It’s common for large companies to embark, every few years, on an organizational redesign in pursuit of better performance. Leaders design the new structure intending to change how people work. In the hope of creating meaningfully better business results, they put in place new reporting lines and move boxes on organizational charts, confident that the company will garner the full benefits of the redesign.
Many in the organization don’t share their leaders’ optimism, however. Only 36% of people working in new structures believe the redesign will meet all expectations—vs. 88% of leaders—according to our recent survey of nearly 1,000 global executives and employees who have recently undergone such a change.
The disconnect highlights the reason why so many new models eventually fall short: an insufficient focus on how the organization will “live” the new design long term. This is especially critical now, as many organizations reinvent their operating models to capture the benefit of generative AI. Making that shift stick requires more than structure—it demands new habits and new ways of working.
Unlike merger integrations, in which business continuity planning is standard, in reorganizations, leaders often assume details will get sorted out as they go. Without a plan to work differently, however, their companies slide back into old patterns before the ink on the new org chart is dry.
Three common traps
Despite good intentions, most redesigns fall into three predictable traps that prevent people from working differently:
- Believing the boxes and lines are enough. Leaders tend to overemphasize the organizational design itself and shortchange planning for the transition to the new model and how people will work differently in it. Most leaders in our survey were satisfied with their design. When asked the main reason transformations fall short of expectations, design flaws were the factor cited least often. The issues they did identify relate to how the organization lives with the new model day to day, including concerns that their people will resist the redesign because they lack a clear handle on the changes to their work and the way they work with others (see Figure 1).
- Mistaking change management for transformation. More than 80% of leaders believe they effectively communicate, train, and support those most impacted by a reorganization, but only 57% of the middle managers who must execute the reorganization agree.
- Over-communicating about structure and under-communicating about making it work. Even when leaders effectively convey key structural changes and implementation milestones, workers are left struggling. “How will we operate in the new environment?” they wonder. And the middle managers tasked with helping them adapt are just as confused.

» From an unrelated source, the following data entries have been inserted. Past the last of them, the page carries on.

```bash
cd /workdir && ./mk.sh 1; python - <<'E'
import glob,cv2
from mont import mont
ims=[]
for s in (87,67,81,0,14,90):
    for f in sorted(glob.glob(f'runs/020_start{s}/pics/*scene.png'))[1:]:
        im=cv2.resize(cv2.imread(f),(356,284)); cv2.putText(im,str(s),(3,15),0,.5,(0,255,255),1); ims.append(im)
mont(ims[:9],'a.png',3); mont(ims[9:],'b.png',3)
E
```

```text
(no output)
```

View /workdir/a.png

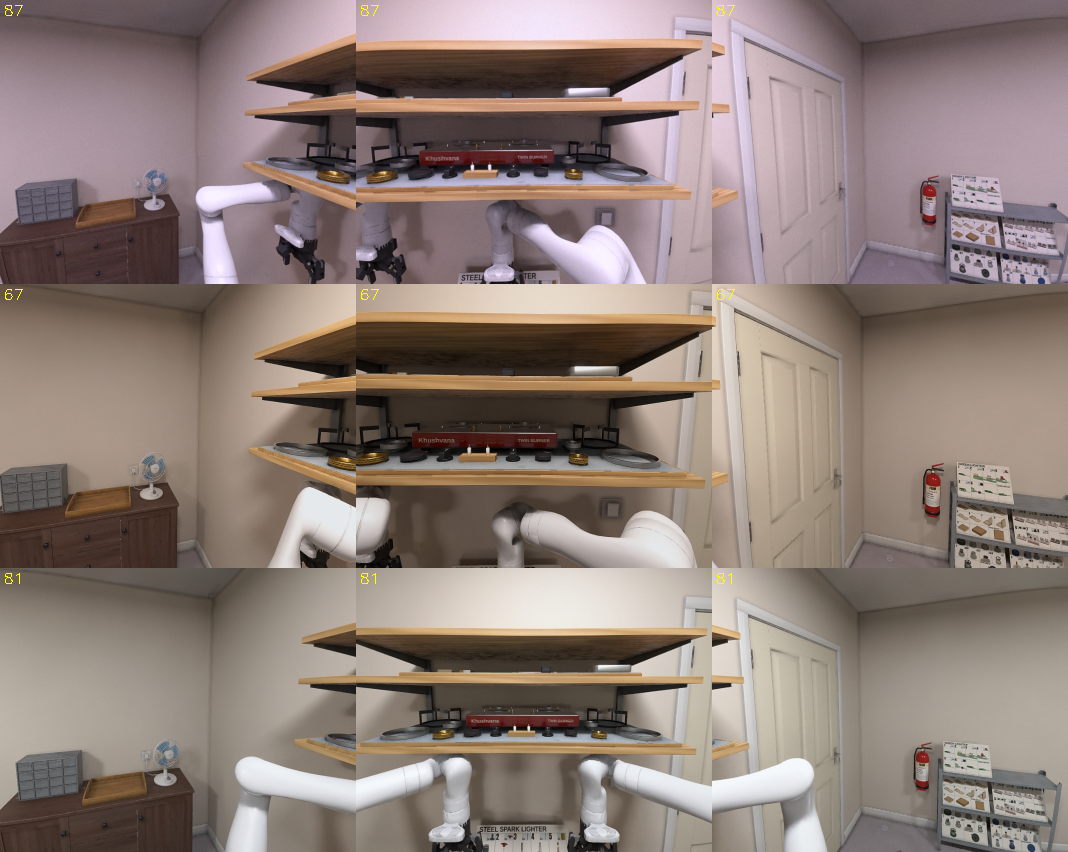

Planning to “live the model”
Most organizations “announce and train,” but few equip people to actually operate in the new model. Planning to “live the model” focuses on preparing them for what they will actually do.
Managers need to:
- Clarify how day-to-day work changes. Which work processes change and how? How will decisions be made differently? Whose work changes the most?
- Engage people in understanding and adopting new ways of working. What are the points in time when choosing a certain behavior will have an outsized influence on the success of the new model—the “moments of truth”? How can management enable, inspire, and reinforce new habits?
In short, people want to do a good job: Managers need to help them do their jobs differently. That’s what it means to “live the model.”
The 20/200/2000 team
In our experience, the only way to truly “live the model” is to mobilize the entire leadership spine:
- the “20” senior leaders who design and sponsor the new operating model;
- the “200” middle managers who redefine key workflows and help new routines take root; and
- the “2000+” employees whose day-to-day behaviors must shift.
A 20/200/2000 framework is a useful tool for clarifying where to invest the time and support needed to ensure the new structure is lived consistently across the organization.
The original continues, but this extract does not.